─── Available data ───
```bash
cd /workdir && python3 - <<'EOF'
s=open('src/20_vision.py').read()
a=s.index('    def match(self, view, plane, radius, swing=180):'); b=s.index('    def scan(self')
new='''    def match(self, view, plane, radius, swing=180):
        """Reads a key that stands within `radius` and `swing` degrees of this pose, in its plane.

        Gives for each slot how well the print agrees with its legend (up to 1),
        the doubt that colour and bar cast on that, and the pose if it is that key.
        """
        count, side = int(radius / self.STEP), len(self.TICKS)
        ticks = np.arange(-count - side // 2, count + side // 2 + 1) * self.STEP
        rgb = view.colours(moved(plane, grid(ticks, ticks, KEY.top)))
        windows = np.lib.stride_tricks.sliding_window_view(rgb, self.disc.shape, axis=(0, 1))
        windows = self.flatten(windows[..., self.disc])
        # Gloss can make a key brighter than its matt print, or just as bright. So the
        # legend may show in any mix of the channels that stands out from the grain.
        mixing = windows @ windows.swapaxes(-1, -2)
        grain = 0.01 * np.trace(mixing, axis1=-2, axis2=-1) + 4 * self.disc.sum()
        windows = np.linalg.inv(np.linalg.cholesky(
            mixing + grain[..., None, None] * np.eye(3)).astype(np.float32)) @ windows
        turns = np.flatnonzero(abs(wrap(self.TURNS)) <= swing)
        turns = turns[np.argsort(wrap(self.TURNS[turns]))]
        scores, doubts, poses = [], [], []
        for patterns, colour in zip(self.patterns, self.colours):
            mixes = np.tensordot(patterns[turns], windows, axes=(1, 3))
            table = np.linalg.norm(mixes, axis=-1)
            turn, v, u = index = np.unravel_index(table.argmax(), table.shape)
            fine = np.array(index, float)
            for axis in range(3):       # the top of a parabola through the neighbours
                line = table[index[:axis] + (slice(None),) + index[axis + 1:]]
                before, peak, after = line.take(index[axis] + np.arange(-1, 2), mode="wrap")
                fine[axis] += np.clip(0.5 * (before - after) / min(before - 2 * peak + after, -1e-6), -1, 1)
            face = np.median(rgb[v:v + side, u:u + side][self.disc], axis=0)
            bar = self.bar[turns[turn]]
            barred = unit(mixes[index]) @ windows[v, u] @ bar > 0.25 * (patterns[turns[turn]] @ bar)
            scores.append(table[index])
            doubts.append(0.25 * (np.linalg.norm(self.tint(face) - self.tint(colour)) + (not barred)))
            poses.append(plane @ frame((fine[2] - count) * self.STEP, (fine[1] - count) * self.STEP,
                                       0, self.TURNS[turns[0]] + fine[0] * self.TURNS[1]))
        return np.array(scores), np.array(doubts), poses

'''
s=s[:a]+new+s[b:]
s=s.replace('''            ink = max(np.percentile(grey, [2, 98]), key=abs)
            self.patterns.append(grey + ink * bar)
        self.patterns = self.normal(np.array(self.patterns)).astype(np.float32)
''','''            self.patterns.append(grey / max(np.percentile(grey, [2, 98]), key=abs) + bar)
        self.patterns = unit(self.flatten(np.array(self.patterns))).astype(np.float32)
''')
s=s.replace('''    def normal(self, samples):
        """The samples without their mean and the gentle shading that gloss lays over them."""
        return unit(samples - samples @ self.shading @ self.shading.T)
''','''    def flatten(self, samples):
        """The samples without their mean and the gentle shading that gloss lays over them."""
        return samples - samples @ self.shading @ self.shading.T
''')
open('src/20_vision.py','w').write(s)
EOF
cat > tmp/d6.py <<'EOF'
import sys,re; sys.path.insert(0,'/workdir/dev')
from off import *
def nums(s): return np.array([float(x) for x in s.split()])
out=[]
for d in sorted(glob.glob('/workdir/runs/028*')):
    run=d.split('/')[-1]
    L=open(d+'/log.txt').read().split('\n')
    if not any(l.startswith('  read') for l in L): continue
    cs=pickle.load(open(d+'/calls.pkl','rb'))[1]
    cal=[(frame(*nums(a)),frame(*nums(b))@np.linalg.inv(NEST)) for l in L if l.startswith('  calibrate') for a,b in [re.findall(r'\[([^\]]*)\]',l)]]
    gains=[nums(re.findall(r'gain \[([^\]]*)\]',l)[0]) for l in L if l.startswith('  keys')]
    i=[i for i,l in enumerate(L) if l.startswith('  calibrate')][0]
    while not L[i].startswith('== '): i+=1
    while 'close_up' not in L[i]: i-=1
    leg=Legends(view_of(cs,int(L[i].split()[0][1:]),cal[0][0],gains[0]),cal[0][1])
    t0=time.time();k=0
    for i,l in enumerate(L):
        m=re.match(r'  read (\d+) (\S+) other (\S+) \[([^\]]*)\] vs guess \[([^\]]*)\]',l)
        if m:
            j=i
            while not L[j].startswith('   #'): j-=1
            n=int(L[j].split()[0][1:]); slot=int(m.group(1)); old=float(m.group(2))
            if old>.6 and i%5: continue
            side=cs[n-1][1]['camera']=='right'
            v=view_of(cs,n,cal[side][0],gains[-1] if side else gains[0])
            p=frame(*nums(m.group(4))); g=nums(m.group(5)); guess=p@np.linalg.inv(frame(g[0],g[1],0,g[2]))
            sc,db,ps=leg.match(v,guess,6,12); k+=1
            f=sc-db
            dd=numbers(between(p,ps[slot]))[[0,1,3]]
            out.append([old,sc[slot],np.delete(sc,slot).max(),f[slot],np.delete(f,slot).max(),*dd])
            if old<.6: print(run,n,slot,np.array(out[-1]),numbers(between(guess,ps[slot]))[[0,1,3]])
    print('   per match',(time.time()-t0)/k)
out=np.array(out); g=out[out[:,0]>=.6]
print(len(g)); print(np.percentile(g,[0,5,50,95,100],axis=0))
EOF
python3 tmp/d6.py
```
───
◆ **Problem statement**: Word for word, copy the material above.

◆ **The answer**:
```bash
cd /workdir && python3 - <<'EOF'
s=open('src/20_vision.py').read()
a=s.index('    def match(self, view, plane, radius, swing=180):'); b=s.index('    def scan(self')
new='''    def match(self, view, plane, radius, swing=180):
        """Reads a key that stands within `radius` and `swing` degrees of this pose, in its plane.

        Gives for each slot how well the print agrees with its legend (up to 1),
        the doubt that colour and bar cast on that, and the pose if it is that key.
        """
        count, side = int(radius / self.STEP), len(self.TICKS)
        ticks = np.arange(-count - side // 2, count + side // 2 + 1) * self.STEP
        rgb = view.colours(moved(plane, grid(ticks, ticks, KEY.top)))
        windows = np.lib.stride_tricks.sliding_window_view(rgb, self.disc.shape, axis=(0, 1))
        windows = self.flatten(windows[..., self.disc])
        # Gloss can make a key brighter than its matt print, or just as bright. So the
        # legend may show in any mix of the channels that stands out from the grain.
        mixing = windows @ windows.swapaxes(-1, -2)
        grain = 0.01 * np.trace(mixing, axis1=-2, axis2=-1) + 4 * self.disc.sum()
        windows = np.linalg.inv(np.linalg.cholesky(
            mixing + grain[..., None, None] * np.eye(3)).astype(np.float32)) @ windows
        turns = np.flatnonzero(abs(wrap(self.TURNS)) <= swing)
        turns = turns[np.argsort(wrap(self.TURNS[turns]))]
        scores, doubts, poses = [], [], []
        for patterns, colour in zip(self.patterns, self.colours):
            mixes = np.tensordot(patterns[turns], windows, axes=(1, 3))
            table = np.linalg.norm(mixes, axis=-1)
            turn, v, u = index = np.unravel_index(table.argmax(), table.shape)
            fine = np.array(index, float)
            for axis in range(3):       # the top of a parabola through the neighbours
                line = table[index[:axis] + (slice(None),) + index[axis + 1:]]
                before, peak, after = line.take(index[axis] + np.arange(-1, 2), mode="wrap")
                fine[axis] += np.clip(0.5 * (before - after) / min(before - 2 * peak + after, -1e-6), -1, 1)
            face = np.median(rgb[v:v + side, u:u + side][self.disc], axis=0)
            bar = self.bar[turns[turn]]
            barred = unit(mixes[index]) @ windows[v, u] @ bar > 0.25 * (patterns[turns[turn]] @ bar)
            scores.append(table[index])
            doubts.append(0.25 * (np.linalg.norm(self.tint(face) - self.tint(colour)) + (not barred)))
            poses.append(plane @ frame((fine[2] - count) * self.STEP, (fine[1] - count) * self.STEP,
                                       0, self.TURNS[turns[0]] + fine[0] * self.TURNS[1]))
        return np.array(scores), np.array(doubts), poses

'''
s=s[:a]+new+s[b:]
s=s.replace('''            ink = max(np.percentile(grey, [2, 98]), key=abs)
            self.patterns.append(grey + ink * bar)
        self.patterns = self.normal(np.array(self.patterns)).astype(np.float32)
''','''            self.patterns.append(grey / max(np.percentile(grey, [2, 98]), key=abs) + bar)
        self.patterns = unit(self.flatten(np.array(self.patterns))).astype(np.float32)
''')
s=s.replace('''    def normal(self, samples):
        """The samples without their mean and the gentle shading that gloss lays over them."""
        return unit(samples - samples @ self.shading @ self.shading.T)
''','''    def flatten(self, samples):
        """The samples without their mean and the gentle shading that gloss lays over them."""
        return samples - samples @ self.shading @ self.shading.T
''')
open('src/20_vision.py','w').write(s)
EOF
cat > tmp/d6.py <<'EOF'
import sys,re; sys.path.insert(0,'/workdir/dev')
from off import *
def nums(s): return np.array([float(x) for x in s.split()])
out=[]
for d in sorted(glob.glob('/workdir/runs/028*')):
    run=d.split('/')[-1]
    L=open(d+'/log.txt').read().split('\n')
    if not any(l.startswith('  read') for l in L): continue
    cs=pickle.load(open(d+'/calls.pkl','rb'))[1]
    cal=[(frame(*nums(a)),frame(*nums(b))@np.linalg.inv(NEST)) for l in L if l.startswith('  calibrate') for a,b in [re.findall(r'\[([^\]]*)\]',l)]]
    gains=[nums(re.findall(r'gain \[([^\]]*)\]',l)[0]) for l in L if l.startswith('  keys')]
    i=[i for i,l in enumerate(L) if l.startswith('  calibrate')][0]
    while not L[i].startswith('== '): i+=1
    while 'close_up' not in L[i]: i-=1
    leg=Legends(view_of(cs,int(L[i].split()[0][1:]),cal[0][0],gains[0]),cal[0][1])
    t0=time.time();k=0
    for i,l in enumerate(L):
        m=re.match(r'  read (\d+) (\S+) other (\S+) \[([^\]]*)\] vs guess \[([^\]]*)\]',l)
        if m:
            j=i
            while not L[j].startswith('   #'): j-=1
            n=int(L[j].split()[0][1:]); slot=int(m.group(1)); old=float(m.group(2))
            if old>.6 and i%5: continue
            side=cs[n-1][1]['camera']=='right'
            v=view_of(cs,n,cal[side][0],gains[-1] if side else gains[0])
            p=frame(*nums(m.group(4))); g=nums(m.group(5)); guess=p@np.linalg.inv(frame(g[0],g[1],0,g[2]))
            sc,db,ps=leg.match(v,guess,6,12); k+=1
            f=sc-db
            dd=numbers(between(p,ps[slot]))[[0,1,3]]
            out.append([old,sc[slot],np.delete(sc,slot).max(),f[slot],np.delete(f,slot).max(),*dd])
            if old<.6: print(run,n,slot,np.array(out[-1]),numbers(between(guess,ps[slot]))[[0,1,3]])
    print('   per match',(time.time()-t0)/k)
out=np.array(out); g=out[out[:,0]>=.6]
print(len(g)); print(np.percentile(g,[0,5,50,95,100],axis=0))
EOF
python3 tmp/d6.py
```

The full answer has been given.